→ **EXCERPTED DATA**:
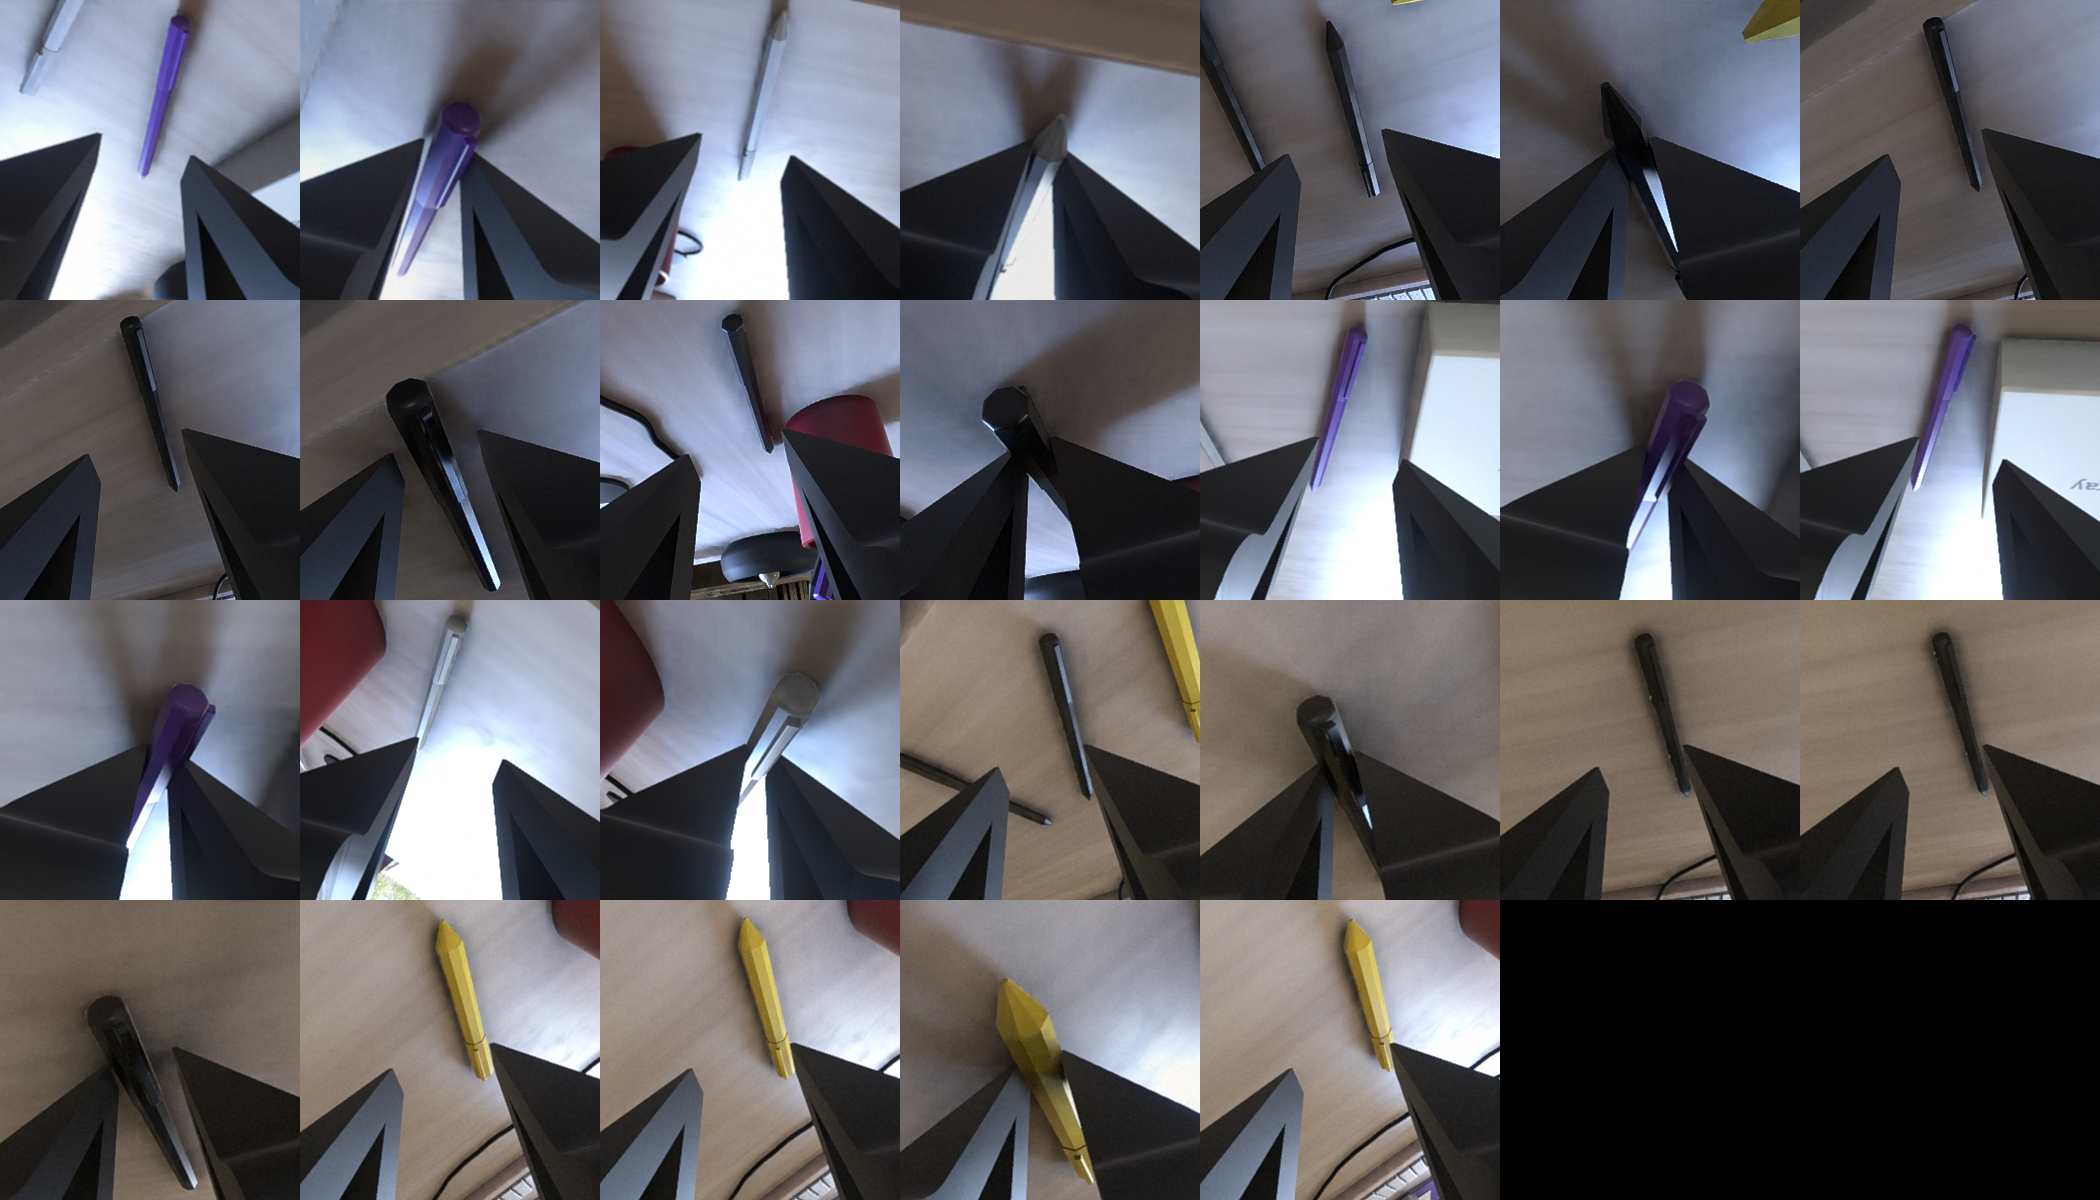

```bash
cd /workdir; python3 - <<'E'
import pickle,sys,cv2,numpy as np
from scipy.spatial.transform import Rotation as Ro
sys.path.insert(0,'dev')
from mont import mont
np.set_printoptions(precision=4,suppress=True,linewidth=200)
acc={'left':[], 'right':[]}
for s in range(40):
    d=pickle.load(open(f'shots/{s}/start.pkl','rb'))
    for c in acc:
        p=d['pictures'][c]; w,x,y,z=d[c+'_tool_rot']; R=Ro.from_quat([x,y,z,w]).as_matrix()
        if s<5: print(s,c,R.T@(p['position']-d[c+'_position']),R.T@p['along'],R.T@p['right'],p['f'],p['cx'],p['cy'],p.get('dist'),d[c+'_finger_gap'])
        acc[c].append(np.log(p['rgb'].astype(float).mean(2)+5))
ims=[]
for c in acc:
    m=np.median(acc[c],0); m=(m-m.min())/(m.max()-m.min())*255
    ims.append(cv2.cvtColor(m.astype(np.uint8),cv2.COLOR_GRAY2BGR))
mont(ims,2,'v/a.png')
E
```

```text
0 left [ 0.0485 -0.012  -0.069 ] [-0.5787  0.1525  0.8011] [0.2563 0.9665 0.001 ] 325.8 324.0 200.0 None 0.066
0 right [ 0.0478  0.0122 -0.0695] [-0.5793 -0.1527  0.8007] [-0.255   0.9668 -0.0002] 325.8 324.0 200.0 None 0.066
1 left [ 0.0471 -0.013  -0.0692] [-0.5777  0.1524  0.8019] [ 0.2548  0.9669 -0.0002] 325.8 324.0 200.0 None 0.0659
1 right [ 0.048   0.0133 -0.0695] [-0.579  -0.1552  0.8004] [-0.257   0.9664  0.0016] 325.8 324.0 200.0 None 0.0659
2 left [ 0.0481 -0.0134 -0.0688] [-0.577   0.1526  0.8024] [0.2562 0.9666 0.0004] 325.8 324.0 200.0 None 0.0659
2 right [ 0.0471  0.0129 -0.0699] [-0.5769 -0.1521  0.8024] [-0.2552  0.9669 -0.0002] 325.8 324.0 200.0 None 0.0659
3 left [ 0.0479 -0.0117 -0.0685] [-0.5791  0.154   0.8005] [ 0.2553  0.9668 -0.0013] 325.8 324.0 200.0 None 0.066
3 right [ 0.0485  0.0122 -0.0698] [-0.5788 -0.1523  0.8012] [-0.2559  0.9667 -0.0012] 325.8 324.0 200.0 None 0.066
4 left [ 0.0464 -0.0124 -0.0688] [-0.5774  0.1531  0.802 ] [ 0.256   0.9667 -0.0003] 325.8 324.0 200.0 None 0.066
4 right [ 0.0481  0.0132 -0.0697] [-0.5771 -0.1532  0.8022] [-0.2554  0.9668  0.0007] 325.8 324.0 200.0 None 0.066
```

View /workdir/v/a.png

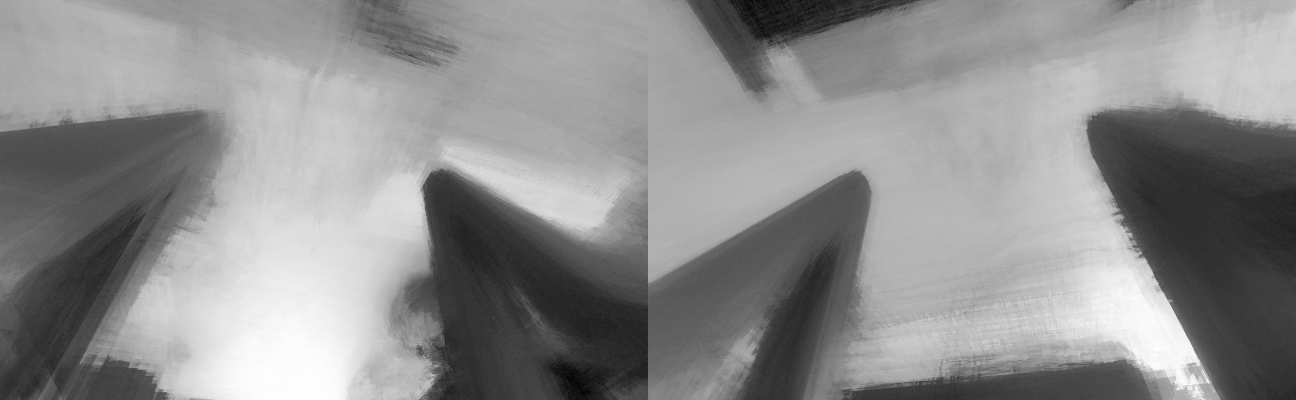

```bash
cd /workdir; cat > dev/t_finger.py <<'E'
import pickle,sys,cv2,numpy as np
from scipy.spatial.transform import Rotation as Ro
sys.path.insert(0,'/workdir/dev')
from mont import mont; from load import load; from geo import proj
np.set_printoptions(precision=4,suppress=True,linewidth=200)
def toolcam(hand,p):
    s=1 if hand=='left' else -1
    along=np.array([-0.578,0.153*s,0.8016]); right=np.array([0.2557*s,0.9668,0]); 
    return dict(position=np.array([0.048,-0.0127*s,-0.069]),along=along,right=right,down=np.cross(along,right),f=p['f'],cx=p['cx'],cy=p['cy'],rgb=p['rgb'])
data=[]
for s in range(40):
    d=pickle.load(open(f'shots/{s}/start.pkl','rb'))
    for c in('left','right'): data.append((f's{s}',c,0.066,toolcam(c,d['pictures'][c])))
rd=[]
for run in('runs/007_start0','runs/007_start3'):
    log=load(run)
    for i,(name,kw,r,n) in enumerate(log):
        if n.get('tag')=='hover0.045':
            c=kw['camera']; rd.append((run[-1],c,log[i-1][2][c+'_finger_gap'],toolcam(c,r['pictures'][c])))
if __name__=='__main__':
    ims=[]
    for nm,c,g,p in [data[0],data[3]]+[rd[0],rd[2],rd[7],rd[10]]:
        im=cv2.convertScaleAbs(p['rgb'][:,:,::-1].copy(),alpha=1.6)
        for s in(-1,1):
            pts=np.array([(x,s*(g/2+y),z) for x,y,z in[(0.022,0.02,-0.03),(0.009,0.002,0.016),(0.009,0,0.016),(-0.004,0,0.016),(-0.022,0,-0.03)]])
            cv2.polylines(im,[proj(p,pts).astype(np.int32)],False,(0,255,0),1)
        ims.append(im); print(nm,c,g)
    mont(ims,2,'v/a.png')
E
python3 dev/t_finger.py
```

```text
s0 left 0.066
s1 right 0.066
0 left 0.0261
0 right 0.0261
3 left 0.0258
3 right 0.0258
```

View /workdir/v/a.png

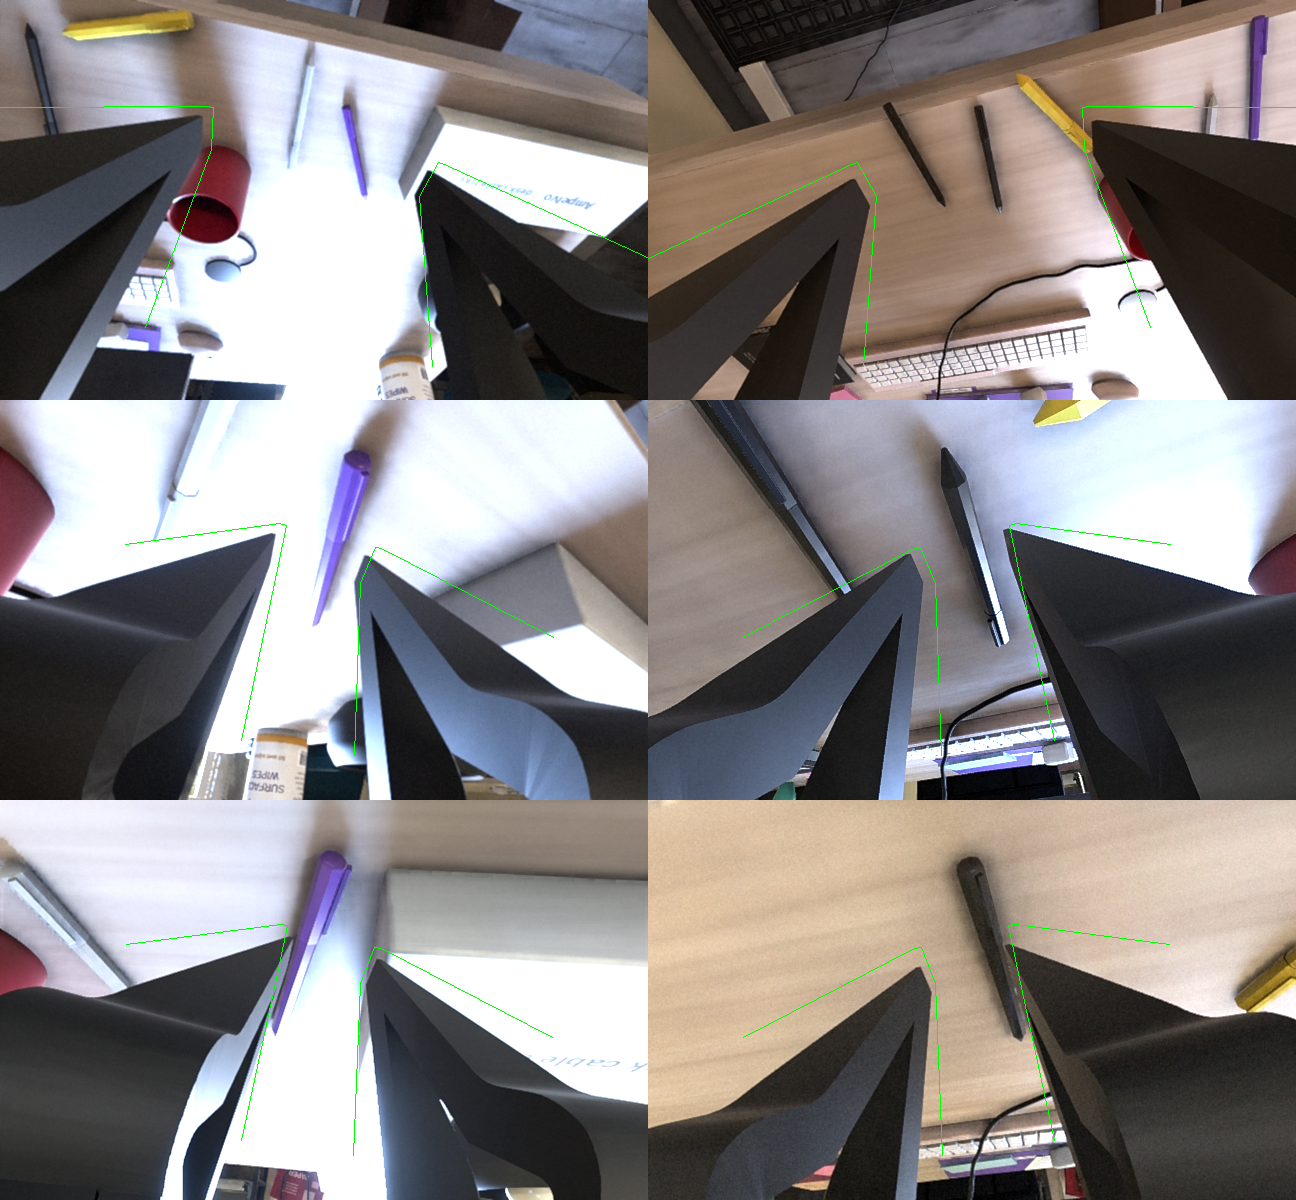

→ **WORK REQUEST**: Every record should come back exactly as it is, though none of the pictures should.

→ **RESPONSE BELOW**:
```bash
cd /workdir; python3 - <<'E'
import pickle,sys,cv2,numpy as np
from scipy.spatial.transform import Rotation as Ro
sys.path.insert(0,'dev')
from mont import mont
np.set_printoptions(precision=4,suppress=True,linewidth=200)
acc={'left':[], 'right':[]}
for s in range(40):
    d=pickle.load(open(f'shots/{s}/start.pkl','rb'))
    for c in acc:
        p=d['pictures'][c]; w,x,y,z=d[c+'_tool_rot']; R=Ro.from_quat([x,y,z,w]).as_matrix()
        if s<5: print(s,c,R.T@(p['position']-d[c+'_position']),R.T@p['along'],R.T@p['right'],p['f'],p['cx'],p['cy'],p.get('dist'),d[c+'_finger_gap'])
        acc[c].append(np.log(p['rgb'].astype(float).mean(2)+5))
ims=[]
for c in acc:
    m=np.median(acc[c],0); m=(m-m.min())/(m.max()-m.min())*255
    ims.append(cv2.cvtColor(m.astype(np.uint8),cv2.COLOR_GRAY2BGR))
mont(ims,2,'v/a.png')
E
```

```text
0 left [ 0.0485 -0.012  -0.069 ] [-0.5787  0.1525  0.8011] [0.2563 0.9665 0.001 ] 325.8 324.0 200.0 None 0.066
0 right [ 0.0478  0.0122 -0.0695] [-0.5793 -0.1527  0.8007] [-0.255   0.9668 -0.0002] 325.8 324.0 200.0 None 0.066
1 left [ 0.0471 -0.013  -0.0692] [-0.5777  0.1524  0.8019] [ 0.2548  0.9669 -0.0002] 325.8 324.0 200.0 None 0.0659
1 right [ 0.048   0.0133 -0.0695] [-0.579  -0.1552  0.8004] [-0.257   0.9664  0.0016] 325.8 324.0 200.0 None 0.0659
2 left [ 0.0481 -0.0134 -0.0688] [-0.577   0.1526  0.8024] [0.2562 0.9666 0.0004] 325.8 324.0 200.0 None 0.0659
2 right [ 0.0471  0.0129 -0.0699] [-0.5769 -0.1521  0.8024] [-0.2552  0.9669 -0.0002] 325.8 324.0 200.0 None 0.0659
3 left [ 0.0479 -0.0117 -0.0685] [-0.5791  0.154   0.8005] [ 0.2553  0.9668 -0.0013] 325.8 324.0 200.0 None 0.066
3 right [ 0.0485  0.0122 -0.0698] [-0.5788 -0.1523  0.8012] [-0.2559  0.9667 -0.0012] 325.8 324.0 200.0 None 0.066
4 left [ 0.0464 -0.0124 -0.0688] [-0.5774  0.1531  0.802 ] [ 0.256   0.9667 -0.0003] 325.8 324.0 200.0 None 0.066
4 right [ 0.0481  0.0132 -0.0697] [-0.5771 -0.1532  0.8022] [-0.2554  0.9668  0.0007] 325.8 324.0 200.0 None 0.066
```

View /workdir/v/a.png


```bash
cd /workdir; cat > dev/t_finger.py <<'E'
import pickle,sys,cv2,numpy as np
from scipy.spatial.transform import Rotation as Ro
sys.path.insert(0,'/workdir/dev')
from mont import mont; from load import load; from geo import proj
np.set_printoptions(precision=4,suppress=True,linewidth=200)
def toolcam(hand,p):
    s=1 if hand=='left' else -1
    along=np.array([-0.578,0.153*s,0.8016]); right=np.array([0.2557*s,0.9668,0]); 
    return dict(position=np.array([0.048,-0.0127*s,-0.069]),along=along,right=right,down=np.cross(along,right),f=p['f'],cx=p['cx'],cy=p['cy'],rgb=p['rgb'])
data=[]
for s in range(40):
    d=pickle.load(open(f'shots/{s}/start.pkl','rb'))
    for c in('left','right'): data.append((f's{s}',c,0.066,toolcam(c,d['pictures'][c])))
rd=[]
for run in('runs/007_start0','runs/007_start3'):
    log=load(run)
    for i,(name,kw,r,n) in enumerate(log):
        if n.get('tag')=='hover0.045':
            c=kw['camera']; rd.append((run[-1],c,log[i-1][2][c+'_finger_gap'],toolcam(c,r['pictures'][c])))
if __name__=='__main__':
    ims=[]
    for nm,c,g,p in [data[0],data[3]]+[rd[0],rd[2],rd[7],rd[10]]:
        im=cv2.convertScaleAbs(p['rgb'][:,:,::-1].copy(),alpha=1.6)
        for s in(-1,1):
            pts=np.array([(x,s*(g/2+y),z) for x,y,z in[(0.022,0.02,-0.03),(0.009,0.002,0.016),(0.009,0,0.016),(-0.004,0,0.016),(-0.022,0,-0.03)]])
            cv2.polylines(im,[proj(p,pts).astype(np.int32)],False,(0,255,0),1)
        ims.append(im); print(nm,c,g)
    mont(ims,2,'v/a.png')
E
python3 dev/t_finger.py
```

```text
s0 left 0.066
s1 right 0.066
0 left 0.0261
0 right 0.0261
3 left 0.0258
3 right 0.0258
```

View /workdir/v/a.png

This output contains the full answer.